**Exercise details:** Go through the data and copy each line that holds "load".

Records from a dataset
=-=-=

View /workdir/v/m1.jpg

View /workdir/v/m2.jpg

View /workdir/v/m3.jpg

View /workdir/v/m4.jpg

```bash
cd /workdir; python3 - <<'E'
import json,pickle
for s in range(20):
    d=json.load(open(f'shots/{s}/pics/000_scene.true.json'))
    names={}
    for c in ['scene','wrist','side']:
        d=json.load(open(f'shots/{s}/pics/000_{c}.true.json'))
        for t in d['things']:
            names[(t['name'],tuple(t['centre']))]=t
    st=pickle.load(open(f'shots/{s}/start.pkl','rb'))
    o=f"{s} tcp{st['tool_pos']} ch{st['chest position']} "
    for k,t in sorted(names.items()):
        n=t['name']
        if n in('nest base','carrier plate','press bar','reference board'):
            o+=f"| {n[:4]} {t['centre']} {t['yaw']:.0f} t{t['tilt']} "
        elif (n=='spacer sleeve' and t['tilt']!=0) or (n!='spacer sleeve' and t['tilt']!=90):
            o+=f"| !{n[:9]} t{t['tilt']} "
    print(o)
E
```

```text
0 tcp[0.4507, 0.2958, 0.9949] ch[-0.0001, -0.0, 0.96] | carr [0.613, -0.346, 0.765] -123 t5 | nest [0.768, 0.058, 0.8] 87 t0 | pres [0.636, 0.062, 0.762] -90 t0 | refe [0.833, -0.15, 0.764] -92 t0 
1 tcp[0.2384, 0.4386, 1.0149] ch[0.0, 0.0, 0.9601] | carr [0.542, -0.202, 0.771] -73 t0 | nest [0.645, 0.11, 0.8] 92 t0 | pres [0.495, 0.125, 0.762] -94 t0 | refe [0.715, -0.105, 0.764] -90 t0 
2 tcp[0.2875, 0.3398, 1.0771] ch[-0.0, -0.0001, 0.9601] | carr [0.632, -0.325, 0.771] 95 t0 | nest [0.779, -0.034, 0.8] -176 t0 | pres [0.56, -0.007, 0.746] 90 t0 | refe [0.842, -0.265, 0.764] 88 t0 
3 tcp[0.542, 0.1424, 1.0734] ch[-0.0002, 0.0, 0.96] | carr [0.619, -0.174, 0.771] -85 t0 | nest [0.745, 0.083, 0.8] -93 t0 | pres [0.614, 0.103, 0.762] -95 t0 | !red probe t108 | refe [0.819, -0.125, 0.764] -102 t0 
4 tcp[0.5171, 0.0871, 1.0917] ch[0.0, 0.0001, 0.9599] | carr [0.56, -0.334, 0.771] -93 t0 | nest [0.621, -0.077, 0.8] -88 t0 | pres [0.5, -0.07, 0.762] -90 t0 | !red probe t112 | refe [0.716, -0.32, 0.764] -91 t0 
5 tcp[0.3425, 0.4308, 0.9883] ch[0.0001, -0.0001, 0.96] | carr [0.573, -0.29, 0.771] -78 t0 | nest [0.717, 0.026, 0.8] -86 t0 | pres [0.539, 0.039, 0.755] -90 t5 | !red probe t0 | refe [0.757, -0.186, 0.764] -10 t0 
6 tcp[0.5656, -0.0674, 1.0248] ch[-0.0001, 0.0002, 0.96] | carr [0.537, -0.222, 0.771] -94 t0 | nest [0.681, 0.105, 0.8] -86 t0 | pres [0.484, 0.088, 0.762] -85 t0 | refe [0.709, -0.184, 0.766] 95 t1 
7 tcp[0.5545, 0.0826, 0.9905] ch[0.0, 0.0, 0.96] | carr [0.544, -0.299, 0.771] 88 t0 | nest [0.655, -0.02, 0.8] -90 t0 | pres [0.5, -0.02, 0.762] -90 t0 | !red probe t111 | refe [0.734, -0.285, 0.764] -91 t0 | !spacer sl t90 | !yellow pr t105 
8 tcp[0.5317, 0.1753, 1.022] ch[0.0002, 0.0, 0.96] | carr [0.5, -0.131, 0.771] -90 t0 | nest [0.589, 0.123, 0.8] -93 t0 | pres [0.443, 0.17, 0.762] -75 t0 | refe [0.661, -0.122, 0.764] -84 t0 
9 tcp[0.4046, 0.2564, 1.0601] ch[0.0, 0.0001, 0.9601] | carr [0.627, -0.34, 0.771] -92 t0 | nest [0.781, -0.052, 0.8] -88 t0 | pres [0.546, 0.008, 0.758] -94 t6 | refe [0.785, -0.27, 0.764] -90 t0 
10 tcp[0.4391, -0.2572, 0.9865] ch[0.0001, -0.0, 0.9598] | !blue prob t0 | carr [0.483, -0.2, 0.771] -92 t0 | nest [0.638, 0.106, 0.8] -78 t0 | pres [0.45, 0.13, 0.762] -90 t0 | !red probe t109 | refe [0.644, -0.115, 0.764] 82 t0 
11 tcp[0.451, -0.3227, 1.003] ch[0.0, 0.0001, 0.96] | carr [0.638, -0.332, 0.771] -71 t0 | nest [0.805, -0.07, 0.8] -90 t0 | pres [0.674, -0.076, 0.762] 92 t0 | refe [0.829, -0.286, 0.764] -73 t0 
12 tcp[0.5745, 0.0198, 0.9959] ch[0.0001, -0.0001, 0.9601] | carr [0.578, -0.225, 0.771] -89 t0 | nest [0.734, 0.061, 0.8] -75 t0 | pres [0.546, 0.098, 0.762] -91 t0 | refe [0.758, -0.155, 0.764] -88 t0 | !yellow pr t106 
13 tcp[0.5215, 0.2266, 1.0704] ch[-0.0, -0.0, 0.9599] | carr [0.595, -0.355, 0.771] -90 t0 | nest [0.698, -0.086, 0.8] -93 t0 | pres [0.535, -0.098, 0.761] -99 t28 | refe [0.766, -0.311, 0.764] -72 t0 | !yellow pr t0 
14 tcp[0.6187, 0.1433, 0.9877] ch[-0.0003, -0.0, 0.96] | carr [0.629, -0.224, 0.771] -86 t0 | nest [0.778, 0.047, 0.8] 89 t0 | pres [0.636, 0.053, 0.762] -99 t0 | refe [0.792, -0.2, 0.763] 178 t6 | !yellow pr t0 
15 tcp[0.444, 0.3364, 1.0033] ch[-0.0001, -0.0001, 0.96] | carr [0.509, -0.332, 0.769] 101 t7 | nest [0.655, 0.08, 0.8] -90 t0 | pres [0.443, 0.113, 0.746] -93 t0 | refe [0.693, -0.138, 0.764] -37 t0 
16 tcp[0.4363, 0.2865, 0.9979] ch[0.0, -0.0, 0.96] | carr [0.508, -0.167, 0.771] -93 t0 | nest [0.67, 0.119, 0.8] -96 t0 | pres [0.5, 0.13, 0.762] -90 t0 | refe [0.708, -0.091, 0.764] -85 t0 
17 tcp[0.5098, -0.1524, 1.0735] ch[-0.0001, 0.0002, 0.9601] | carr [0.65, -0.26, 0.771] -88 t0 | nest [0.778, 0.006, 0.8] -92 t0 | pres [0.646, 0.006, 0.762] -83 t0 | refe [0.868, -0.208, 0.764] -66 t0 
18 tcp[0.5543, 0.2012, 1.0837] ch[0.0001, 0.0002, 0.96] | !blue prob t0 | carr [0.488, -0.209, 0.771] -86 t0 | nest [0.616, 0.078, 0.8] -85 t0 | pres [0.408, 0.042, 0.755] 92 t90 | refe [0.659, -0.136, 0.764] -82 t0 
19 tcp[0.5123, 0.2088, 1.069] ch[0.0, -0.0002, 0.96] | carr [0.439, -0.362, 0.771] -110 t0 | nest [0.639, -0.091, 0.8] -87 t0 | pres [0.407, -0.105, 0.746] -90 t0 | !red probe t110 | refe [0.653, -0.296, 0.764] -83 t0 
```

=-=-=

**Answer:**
    d=json.load(open(f'shots/{s}/pics/000_scene.true.json'))
        d=json.load(open(f'shots/{s}/pics/000_{c}.true.json'))
    st=pickle.load(open(f'shots/{s}/start.pkl','rb'))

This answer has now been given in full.